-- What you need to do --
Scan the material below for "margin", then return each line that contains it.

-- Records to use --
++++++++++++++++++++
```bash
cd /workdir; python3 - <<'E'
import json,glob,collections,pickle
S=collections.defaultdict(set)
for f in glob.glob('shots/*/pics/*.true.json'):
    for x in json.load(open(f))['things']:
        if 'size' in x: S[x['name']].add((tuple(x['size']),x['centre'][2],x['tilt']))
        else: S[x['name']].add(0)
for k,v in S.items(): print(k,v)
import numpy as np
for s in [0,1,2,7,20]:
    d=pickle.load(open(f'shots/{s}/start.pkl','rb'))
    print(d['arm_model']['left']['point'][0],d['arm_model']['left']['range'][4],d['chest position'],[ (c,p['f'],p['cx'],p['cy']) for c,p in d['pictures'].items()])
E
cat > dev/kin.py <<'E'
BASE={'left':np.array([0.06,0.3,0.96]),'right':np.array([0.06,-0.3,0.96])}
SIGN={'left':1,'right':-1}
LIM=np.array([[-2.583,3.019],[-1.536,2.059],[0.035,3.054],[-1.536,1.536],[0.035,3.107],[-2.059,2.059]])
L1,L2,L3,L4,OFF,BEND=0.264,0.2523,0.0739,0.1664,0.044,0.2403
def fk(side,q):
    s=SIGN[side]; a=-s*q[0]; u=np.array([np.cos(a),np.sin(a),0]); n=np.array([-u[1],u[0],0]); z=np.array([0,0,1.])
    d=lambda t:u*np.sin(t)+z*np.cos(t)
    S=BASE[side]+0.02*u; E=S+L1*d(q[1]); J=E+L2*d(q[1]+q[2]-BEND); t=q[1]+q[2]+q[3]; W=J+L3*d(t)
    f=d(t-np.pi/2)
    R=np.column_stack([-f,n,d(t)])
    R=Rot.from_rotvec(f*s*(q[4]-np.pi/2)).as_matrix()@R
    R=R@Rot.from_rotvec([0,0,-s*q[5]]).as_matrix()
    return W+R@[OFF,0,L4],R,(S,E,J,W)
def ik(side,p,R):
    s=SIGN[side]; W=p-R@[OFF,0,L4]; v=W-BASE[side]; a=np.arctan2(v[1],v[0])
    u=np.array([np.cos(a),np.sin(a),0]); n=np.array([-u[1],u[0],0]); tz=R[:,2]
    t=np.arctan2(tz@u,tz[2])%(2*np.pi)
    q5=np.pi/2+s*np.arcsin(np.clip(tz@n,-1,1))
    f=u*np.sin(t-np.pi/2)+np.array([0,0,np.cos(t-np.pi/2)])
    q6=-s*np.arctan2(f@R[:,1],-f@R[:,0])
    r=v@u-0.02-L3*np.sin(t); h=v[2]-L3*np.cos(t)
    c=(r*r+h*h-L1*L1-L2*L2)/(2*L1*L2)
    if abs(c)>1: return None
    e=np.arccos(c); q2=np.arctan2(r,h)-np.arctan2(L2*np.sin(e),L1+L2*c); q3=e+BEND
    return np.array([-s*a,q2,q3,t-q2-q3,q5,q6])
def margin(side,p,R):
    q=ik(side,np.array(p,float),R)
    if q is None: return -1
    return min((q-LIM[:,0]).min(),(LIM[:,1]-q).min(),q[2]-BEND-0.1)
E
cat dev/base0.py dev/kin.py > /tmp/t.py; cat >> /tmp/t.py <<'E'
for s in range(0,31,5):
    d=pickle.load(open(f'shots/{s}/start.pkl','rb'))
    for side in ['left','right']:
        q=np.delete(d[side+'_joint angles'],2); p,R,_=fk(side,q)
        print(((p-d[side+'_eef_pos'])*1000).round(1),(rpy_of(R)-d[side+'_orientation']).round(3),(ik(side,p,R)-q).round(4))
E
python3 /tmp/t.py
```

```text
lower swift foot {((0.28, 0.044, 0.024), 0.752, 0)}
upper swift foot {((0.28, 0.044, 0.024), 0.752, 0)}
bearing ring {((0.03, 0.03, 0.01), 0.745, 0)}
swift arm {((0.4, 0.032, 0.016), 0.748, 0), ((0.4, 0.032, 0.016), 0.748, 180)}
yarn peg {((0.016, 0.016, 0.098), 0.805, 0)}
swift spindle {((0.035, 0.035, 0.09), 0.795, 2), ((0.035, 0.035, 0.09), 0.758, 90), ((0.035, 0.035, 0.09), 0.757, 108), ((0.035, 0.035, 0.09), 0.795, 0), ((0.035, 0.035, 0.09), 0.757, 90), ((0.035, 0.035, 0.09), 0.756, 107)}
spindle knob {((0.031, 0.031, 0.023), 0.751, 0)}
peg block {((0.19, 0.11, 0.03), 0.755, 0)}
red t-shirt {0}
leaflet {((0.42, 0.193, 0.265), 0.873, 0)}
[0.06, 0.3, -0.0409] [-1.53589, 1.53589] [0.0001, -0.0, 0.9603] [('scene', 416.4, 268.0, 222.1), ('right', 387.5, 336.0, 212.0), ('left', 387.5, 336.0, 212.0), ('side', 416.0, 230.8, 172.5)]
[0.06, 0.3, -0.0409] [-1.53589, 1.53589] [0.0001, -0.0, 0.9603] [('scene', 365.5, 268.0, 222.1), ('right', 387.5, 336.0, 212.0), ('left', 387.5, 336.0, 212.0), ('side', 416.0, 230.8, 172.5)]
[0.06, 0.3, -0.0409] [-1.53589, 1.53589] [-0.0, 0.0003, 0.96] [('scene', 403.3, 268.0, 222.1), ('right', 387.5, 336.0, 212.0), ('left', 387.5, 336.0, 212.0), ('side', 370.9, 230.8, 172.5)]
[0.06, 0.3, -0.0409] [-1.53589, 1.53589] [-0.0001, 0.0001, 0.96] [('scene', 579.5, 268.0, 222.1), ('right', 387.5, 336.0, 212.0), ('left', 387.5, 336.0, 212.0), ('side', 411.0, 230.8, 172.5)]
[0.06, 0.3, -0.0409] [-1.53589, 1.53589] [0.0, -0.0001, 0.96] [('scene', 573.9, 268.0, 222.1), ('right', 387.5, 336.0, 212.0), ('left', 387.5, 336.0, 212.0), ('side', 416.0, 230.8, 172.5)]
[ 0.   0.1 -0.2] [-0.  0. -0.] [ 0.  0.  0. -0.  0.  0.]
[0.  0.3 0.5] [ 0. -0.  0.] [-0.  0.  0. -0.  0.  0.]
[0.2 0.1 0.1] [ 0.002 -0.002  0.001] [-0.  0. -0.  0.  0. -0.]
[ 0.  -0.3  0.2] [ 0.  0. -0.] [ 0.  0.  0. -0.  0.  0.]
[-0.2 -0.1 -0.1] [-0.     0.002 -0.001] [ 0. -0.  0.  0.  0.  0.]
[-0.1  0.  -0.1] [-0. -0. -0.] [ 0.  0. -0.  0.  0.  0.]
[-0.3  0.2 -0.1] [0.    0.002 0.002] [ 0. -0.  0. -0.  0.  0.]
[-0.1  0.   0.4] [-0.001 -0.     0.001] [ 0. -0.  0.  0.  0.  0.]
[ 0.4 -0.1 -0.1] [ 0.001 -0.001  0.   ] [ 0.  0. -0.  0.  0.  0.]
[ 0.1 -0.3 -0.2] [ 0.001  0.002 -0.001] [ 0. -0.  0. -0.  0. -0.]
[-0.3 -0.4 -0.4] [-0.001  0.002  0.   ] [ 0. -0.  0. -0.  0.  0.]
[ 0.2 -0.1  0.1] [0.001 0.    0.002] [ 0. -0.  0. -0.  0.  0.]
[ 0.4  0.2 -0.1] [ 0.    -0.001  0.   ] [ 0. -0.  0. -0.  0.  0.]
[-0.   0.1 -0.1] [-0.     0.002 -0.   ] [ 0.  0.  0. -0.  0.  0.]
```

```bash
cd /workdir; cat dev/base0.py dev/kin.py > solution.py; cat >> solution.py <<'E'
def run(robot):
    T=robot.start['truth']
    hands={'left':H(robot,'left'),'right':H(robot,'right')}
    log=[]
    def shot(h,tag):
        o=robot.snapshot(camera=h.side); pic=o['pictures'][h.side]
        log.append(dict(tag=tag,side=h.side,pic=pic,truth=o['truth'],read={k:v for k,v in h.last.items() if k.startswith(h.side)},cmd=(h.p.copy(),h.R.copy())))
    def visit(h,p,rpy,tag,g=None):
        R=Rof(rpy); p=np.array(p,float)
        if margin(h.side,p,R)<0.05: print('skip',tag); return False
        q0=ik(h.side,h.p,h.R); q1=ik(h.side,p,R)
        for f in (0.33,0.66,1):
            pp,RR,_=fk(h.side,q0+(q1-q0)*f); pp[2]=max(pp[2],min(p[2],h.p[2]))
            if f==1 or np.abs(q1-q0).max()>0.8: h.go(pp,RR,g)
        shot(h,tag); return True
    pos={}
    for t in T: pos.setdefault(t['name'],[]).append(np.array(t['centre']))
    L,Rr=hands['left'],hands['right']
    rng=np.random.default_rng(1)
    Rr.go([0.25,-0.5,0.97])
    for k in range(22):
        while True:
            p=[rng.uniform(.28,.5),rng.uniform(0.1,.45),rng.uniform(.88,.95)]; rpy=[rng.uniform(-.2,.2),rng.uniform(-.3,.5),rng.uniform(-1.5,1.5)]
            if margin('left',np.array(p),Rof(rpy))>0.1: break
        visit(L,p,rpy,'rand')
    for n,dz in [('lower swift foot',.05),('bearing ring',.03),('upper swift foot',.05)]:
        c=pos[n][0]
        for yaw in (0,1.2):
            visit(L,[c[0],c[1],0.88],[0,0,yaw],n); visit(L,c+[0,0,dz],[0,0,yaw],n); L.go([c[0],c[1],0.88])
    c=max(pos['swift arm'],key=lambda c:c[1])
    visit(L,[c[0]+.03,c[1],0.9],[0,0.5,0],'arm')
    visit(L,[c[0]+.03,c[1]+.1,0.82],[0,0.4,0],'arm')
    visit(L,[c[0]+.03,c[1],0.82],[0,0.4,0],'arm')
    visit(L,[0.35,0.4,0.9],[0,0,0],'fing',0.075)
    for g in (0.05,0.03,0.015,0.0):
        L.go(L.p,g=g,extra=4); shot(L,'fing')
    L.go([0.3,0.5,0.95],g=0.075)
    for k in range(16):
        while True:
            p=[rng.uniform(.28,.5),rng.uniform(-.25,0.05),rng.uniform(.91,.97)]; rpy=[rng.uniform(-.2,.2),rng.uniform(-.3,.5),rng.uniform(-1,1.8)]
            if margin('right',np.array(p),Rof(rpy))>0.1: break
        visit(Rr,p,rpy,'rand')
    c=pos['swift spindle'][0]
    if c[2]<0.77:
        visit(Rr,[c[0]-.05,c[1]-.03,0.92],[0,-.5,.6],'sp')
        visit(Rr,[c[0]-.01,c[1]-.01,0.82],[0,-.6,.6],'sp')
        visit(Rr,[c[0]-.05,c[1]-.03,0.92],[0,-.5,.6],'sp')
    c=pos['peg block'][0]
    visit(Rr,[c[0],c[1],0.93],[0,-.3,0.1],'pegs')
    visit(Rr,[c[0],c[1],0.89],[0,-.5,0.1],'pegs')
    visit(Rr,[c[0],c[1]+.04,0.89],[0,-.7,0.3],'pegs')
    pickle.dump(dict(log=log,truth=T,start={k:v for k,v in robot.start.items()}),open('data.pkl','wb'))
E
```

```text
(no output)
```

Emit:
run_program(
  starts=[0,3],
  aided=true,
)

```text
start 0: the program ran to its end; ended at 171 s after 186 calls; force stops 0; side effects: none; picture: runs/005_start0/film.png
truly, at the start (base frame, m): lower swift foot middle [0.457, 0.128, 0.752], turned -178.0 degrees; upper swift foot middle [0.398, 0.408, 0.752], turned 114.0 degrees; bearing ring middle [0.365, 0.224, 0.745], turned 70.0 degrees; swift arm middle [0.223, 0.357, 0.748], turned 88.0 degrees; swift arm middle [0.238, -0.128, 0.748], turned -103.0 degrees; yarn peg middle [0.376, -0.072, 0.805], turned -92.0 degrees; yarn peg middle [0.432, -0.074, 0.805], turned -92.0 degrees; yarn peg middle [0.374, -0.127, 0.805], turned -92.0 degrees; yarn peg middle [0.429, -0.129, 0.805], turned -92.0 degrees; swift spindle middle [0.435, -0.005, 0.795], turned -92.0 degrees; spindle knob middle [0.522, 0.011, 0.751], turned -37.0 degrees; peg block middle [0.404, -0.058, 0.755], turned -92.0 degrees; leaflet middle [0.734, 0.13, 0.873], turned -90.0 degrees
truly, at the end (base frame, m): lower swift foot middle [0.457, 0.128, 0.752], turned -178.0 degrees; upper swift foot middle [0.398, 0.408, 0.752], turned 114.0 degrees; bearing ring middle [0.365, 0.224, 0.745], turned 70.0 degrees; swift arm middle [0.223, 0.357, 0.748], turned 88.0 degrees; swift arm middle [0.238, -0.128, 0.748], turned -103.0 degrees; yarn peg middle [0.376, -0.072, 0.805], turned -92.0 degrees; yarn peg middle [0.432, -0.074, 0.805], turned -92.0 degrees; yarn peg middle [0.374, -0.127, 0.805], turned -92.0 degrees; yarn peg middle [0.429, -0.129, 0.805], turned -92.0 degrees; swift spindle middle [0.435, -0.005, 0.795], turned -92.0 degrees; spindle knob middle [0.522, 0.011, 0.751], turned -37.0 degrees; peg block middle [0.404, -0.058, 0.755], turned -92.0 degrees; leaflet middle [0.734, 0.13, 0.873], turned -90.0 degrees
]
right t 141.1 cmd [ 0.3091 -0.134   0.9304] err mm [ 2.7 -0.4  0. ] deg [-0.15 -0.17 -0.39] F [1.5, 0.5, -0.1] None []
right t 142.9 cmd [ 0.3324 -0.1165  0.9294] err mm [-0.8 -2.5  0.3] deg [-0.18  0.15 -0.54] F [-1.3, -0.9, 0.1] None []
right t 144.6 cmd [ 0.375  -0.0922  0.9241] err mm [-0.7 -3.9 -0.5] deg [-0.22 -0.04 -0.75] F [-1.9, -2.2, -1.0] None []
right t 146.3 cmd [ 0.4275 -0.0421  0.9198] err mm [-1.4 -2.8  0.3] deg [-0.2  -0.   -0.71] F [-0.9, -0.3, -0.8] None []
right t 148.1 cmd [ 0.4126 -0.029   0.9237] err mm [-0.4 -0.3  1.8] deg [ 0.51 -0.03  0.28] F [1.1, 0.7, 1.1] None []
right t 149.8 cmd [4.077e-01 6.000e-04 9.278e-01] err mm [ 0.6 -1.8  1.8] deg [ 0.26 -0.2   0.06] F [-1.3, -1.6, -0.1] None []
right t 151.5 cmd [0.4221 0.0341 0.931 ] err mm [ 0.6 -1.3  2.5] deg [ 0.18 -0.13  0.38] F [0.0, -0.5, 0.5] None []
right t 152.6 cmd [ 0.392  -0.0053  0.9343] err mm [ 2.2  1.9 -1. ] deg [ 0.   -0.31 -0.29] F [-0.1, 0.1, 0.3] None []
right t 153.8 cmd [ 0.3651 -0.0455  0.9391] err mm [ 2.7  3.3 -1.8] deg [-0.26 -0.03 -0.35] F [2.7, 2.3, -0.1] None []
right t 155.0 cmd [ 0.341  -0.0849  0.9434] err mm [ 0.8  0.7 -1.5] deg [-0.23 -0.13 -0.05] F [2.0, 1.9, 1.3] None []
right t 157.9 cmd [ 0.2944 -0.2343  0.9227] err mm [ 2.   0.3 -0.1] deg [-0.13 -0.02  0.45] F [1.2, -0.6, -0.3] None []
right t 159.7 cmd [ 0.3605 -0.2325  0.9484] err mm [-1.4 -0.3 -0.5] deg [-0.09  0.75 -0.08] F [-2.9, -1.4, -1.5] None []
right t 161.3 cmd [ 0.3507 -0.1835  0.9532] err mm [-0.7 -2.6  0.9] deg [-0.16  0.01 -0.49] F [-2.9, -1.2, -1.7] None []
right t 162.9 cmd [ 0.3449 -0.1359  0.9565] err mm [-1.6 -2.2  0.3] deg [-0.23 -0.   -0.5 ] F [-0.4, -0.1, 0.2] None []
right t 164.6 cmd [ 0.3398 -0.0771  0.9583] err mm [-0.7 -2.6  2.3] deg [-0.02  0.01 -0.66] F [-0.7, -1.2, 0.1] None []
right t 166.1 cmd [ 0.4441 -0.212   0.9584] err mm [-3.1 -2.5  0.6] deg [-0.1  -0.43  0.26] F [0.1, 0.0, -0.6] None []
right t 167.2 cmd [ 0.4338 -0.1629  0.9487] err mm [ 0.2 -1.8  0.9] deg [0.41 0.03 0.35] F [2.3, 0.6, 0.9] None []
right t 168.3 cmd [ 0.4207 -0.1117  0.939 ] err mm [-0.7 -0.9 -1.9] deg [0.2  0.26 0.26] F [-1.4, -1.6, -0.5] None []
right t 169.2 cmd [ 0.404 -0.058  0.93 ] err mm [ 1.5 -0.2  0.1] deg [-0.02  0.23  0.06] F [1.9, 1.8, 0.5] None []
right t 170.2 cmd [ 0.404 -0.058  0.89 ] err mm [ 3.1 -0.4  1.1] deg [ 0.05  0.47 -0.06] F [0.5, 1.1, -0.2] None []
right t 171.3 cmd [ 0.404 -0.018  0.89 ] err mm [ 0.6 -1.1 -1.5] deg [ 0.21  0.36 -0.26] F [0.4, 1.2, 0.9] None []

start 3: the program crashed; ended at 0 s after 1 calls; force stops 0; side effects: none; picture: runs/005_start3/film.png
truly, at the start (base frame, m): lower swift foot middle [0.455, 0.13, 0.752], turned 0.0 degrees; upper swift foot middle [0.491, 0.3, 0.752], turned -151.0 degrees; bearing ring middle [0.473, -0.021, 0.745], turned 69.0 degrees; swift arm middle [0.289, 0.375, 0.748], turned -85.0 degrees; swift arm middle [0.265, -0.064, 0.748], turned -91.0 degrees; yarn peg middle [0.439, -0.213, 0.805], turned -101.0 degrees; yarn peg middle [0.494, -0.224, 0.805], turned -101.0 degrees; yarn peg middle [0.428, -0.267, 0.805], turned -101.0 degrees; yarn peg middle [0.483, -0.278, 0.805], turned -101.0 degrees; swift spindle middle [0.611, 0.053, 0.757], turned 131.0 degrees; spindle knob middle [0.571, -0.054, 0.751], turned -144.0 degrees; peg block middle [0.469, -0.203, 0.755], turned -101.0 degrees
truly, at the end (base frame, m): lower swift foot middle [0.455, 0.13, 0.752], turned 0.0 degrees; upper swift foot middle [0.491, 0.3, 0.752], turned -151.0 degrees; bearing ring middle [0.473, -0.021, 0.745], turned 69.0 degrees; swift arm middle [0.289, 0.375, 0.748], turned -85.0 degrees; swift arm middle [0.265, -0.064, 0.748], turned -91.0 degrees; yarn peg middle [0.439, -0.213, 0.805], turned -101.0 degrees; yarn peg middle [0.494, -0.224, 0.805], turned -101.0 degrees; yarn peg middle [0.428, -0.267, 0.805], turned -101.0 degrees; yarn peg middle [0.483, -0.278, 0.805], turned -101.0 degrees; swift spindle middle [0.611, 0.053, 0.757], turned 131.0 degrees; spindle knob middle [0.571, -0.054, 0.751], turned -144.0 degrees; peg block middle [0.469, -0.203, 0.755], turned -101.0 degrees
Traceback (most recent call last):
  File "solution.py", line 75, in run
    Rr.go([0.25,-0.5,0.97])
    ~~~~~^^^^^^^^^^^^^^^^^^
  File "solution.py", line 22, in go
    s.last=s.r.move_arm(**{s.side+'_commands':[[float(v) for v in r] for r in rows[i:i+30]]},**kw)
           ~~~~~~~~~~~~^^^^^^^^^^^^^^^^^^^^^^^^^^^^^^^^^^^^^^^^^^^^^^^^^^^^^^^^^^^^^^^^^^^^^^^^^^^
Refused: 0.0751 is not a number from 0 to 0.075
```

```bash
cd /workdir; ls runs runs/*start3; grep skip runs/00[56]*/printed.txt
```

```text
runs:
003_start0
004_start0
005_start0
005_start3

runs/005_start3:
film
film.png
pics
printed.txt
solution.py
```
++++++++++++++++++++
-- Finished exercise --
def margin(side,p,R):
        if margin(h.side,p,R)<0.05: print('skip',tag); return False
            if margin('left',np.array(p),Rof(rpy))>0.1: break
            if margin('right',np.array(p),Rof(rpy))>0.1: break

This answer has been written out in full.